The longest and extensive answer: see above!
(edited 4 years ago)
thank you for your replies, i won't but in this false statement then :smile: i just assumed
Original post by miriamrowsome
if the carbon cycle was disrupted and all the plants died so then all the animals died, would the anaerobic organisms survive because they do not require oxygen? This is for my essay

Almost certainly yes. Its difficult to say what that kind of situation would look like as we've had photosynthesis/oxygen now for a good 2 billion years and everything has adapted to that. Nevertheless, anaerobes were here a god billion years before there was any oxygen, and in such a situation I am confident they would survive. Thrive, even!
Original post by MattClaw
For example, if all plants die, the process of nitrification will render passive. Nitrogen in the amino groups of amino acids and in the nucleotides of organisms proves vital to life.

...what? In the nitrogen cycle, anaerobic bacteria are what fixes nitrogen. Those anaerobic bacteria would be fine with no oxygen around!

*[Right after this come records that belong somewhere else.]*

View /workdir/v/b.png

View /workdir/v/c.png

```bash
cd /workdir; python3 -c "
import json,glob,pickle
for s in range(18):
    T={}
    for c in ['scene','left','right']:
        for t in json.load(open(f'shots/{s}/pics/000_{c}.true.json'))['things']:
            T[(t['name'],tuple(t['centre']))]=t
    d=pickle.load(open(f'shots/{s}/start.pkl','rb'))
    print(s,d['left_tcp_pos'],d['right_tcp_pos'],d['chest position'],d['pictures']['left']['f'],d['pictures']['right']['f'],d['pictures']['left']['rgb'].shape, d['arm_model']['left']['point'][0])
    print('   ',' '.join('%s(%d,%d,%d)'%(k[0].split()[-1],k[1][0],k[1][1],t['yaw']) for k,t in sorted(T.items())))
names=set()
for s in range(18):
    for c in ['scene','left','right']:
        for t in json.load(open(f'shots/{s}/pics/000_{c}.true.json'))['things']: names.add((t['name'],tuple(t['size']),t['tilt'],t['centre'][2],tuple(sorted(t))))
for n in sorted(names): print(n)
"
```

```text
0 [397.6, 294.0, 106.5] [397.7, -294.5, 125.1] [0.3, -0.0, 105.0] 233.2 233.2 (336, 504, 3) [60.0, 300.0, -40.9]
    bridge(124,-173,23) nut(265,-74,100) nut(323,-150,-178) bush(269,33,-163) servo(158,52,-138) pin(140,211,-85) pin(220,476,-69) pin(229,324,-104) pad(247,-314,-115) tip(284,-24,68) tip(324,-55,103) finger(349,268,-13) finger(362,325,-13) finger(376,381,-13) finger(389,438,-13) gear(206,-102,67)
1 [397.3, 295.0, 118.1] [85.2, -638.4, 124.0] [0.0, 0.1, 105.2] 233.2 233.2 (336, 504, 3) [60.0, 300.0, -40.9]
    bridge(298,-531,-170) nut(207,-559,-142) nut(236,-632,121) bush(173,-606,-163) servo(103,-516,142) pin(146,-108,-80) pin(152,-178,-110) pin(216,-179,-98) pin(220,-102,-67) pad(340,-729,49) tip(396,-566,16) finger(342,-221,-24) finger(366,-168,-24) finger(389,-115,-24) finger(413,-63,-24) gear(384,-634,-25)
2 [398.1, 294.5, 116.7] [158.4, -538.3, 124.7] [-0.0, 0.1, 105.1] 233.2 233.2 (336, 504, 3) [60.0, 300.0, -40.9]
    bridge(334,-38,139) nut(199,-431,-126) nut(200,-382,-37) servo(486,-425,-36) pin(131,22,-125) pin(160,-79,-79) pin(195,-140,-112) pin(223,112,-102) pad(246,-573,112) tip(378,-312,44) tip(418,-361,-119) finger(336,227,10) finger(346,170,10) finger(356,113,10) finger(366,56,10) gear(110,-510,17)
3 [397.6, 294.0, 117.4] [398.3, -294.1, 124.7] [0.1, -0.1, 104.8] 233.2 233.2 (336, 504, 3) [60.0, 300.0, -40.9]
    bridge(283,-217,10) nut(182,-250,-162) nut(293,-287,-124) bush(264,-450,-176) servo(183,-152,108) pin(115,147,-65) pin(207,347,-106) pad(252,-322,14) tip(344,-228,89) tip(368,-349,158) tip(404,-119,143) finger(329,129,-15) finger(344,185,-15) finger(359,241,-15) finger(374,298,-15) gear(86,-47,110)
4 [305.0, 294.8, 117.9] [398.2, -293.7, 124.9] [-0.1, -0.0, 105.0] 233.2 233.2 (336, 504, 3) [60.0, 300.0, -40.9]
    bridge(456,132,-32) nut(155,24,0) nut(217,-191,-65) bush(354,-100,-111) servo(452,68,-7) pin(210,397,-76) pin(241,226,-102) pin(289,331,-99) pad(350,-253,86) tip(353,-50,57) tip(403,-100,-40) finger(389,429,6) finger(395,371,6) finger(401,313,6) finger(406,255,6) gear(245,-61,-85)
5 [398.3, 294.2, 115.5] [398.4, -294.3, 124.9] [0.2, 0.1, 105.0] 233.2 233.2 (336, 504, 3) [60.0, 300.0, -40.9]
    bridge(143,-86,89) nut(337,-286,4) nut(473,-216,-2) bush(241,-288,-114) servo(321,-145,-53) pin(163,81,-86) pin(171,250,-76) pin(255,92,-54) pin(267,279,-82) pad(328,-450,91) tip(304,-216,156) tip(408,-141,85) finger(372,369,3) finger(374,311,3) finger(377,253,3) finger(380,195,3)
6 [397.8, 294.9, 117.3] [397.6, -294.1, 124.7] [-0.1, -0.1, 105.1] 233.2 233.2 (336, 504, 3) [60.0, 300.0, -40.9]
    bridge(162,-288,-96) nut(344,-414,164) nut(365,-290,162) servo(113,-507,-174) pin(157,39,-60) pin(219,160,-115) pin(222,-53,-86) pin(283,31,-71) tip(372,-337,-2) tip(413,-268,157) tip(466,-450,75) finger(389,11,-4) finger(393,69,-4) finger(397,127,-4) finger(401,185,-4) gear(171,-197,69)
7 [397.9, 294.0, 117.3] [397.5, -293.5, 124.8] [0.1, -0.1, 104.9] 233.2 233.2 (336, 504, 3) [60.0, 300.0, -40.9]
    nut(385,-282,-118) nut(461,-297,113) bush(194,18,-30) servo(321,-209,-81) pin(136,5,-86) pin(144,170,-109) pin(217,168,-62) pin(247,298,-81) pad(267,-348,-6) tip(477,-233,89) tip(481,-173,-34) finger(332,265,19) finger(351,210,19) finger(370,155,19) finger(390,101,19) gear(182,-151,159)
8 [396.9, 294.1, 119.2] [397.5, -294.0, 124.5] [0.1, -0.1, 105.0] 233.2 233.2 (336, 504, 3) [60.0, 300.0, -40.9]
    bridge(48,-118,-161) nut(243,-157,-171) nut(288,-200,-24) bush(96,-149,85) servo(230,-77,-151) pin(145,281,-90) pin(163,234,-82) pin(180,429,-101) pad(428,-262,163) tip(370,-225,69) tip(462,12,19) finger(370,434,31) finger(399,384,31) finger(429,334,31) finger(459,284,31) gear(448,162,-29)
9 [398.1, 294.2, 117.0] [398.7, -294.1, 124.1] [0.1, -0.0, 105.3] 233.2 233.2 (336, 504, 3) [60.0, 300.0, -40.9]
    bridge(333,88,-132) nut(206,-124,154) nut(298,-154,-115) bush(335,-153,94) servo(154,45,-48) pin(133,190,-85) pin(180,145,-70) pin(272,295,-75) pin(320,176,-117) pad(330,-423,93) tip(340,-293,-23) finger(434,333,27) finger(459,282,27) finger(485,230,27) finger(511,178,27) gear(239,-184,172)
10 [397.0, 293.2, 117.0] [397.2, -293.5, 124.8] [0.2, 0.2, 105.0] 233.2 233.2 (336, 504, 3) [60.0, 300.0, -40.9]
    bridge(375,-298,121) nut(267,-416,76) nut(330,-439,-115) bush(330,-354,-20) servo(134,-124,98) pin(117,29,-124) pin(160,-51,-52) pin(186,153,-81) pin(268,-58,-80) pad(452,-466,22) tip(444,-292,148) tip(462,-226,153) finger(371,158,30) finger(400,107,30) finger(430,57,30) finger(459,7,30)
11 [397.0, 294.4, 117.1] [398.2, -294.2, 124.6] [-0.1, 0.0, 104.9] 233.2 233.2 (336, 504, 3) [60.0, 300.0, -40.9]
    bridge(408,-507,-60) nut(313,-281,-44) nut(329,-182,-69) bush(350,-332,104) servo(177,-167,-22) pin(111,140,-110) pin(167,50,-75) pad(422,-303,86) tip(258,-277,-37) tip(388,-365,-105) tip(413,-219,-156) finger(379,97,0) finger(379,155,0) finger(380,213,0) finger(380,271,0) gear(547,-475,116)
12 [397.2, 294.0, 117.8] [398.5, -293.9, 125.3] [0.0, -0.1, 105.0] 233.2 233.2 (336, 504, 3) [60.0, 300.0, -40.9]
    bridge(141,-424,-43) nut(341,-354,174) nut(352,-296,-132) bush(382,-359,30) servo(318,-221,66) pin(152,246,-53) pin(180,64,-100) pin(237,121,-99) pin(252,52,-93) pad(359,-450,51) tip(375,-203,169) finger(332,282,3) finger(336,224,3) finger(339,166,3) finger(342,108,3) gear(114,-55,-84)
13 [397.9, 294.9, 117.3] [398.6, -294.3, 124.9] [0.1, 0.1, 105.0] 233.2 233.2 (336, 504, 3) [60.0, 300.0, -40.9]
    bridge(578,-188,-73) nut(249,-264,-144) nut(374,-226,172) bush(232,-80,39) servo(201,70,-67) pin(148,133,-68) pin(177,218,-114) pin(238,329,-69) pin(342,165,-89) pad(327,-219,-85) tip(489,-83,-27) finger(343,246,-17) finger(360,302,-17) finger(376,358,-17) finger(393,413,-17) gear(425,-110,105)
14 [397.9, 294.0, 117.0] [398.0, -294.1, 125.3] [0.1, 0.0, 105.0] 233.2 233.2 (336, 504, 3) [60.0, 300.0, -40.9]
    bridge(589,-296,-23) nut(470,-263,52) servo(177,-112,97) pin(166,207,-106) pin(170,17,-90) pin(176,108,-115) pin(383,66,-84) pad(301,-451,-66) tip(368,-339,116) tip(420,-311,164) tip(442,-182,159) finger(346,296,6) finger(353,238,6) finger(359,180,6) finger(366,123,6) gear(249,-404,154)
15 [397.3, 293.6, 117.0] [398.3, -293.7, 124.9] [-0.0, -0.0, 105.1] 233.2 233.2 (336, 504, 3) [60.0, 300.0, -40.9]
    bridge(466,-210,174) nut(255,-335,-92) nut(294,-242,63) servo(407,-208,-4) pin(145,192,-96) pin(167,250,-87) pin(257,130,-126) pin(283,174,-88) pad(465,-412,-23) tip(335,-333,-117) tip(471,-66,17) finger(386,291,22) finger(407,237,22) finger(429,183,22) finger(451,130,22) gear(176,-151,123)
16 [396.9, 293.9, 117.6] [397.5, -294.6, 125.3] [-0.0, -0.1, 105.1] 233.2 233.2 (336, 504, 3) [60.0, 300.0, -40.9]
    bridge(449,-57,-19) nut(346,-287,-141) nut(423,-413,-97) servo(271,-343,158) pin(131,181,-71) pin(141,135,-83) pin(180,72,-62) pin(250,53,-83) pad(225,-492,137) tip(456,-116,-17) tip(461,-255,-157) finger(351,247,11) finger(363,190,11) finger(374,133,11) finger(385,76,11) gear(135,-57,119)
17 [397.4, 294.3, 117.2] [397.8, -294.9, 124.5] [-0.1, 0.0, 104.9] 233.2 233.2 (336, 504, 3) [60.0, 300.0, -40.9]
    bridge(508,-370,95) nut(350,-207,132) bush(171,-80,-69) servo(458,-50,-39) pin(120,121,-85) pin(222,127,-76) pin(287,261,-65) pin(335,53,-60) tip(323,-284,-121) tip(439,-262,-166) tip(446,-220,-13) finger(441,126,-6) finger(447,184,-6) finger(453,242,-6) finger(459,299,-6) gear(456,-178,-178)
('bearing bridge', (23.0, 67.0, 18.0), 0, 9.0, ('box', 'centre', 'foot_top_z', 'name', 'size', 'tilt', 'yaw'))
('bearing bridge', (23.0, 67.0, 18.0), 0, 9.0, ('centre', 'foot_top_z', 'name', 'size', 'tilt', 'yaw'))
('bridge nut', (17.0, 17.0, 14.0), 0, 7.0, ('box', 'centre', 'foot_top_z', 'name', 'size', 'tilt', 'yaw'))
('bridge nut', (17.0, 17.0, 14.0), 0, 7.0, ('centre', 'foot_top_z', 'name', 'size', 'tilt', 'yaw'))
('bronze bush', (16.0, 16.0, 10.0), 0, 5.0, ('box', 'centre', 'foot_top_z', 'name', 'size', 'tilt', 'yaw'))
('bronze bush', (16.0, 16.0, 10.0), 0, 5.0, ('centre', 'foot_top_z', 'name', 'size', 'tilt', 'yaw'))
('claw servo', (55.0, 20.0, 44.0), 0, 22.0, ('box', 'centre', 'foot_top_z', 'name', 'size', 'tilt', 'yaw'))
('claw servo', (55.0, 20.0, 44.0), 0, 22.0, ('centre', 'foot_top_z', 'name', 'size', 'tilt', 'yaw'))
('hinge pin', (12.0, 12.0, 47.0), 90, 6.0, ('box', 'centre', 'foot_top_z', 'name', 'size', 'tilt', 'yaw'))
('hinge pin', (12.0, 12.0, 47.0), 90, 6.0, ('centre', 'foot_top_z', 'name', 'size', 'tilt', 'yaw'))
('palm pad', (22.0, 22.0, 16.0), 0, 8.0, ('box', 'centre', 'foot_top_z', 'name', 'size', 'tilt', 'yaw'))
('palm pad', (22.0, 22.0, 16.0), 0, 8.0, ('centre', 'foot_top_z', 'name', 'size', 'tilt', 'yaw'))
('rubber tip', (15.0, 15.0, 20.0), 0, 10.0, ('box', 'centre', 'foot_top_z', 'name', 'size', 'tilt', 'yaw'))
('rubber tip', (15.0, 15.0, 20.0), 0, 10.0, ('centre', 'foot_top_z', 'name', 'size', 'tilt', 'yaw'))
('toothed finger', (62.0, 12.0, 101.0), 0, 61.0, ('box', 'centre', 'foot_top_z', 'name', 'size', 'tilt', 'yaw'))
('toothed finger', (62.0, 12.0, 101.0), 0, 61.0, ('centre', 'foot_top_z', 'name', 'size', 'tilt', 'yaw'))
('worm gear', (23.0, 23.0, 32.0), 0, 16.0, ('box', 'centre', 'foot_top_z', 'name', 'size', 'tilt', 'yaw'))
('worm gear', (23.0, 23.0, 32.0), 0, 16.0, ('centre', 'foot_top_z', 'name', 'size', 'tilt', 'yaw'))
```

In fact, oxygen kills them - that's why they live hidden in the ground!

Or, quite simply the lactic acid built up by anaerobic respiration must be oxidised to CO2 and Water later, if this does not occur, the organism will cramp up and ultimately lead to complete muscle failure.

Another :lolwut:

Anaerobic bacteria do not keep their lactic acid - it is excreted as waste. They cannot use oxygen - they are anaerobic i.e. they do not use oxgyen! That's their definition! And there are no anaerobic organisms that have muscles, so that's kind of off the table too!

Original post by Kallisto
The short answer: no! even anaerobic organisms need organic organisms to survive.

Anaerobic organisms are organic.

And they really don't. Consider bacteria thousands of metres under the sea around volcanic vents. Or bacteria living on the outside of spacecraft! Not many oxygen-dependent organisms in those conditions!
@nexttime

I was just thinking about the anerobic organisms below the ground level. Organisms which break biomass (organic substances) down to leave minerals, ammonia, carbon dioxide and hydrogensulfide for plants as nutrients. But if they count to anaerobic - and I didn't know - you are right. Thank you so much.
(edited 4 years ago)
Original post by Kallisto
@nexttime

I was just thinking about the anerobic organisms below the ground level. Organisms which break biomass (organic substances) down to leave minerals, ammonia, carbon dioxide and hydrogensulfide for plants as nutrients. But if they count to anaerobic - and I didn't know - you are right. Thank you so much.

Anaerobes are a whole class of organism that existed a billion years before oxygen did :tongue: There are a good few billion inside your gut now!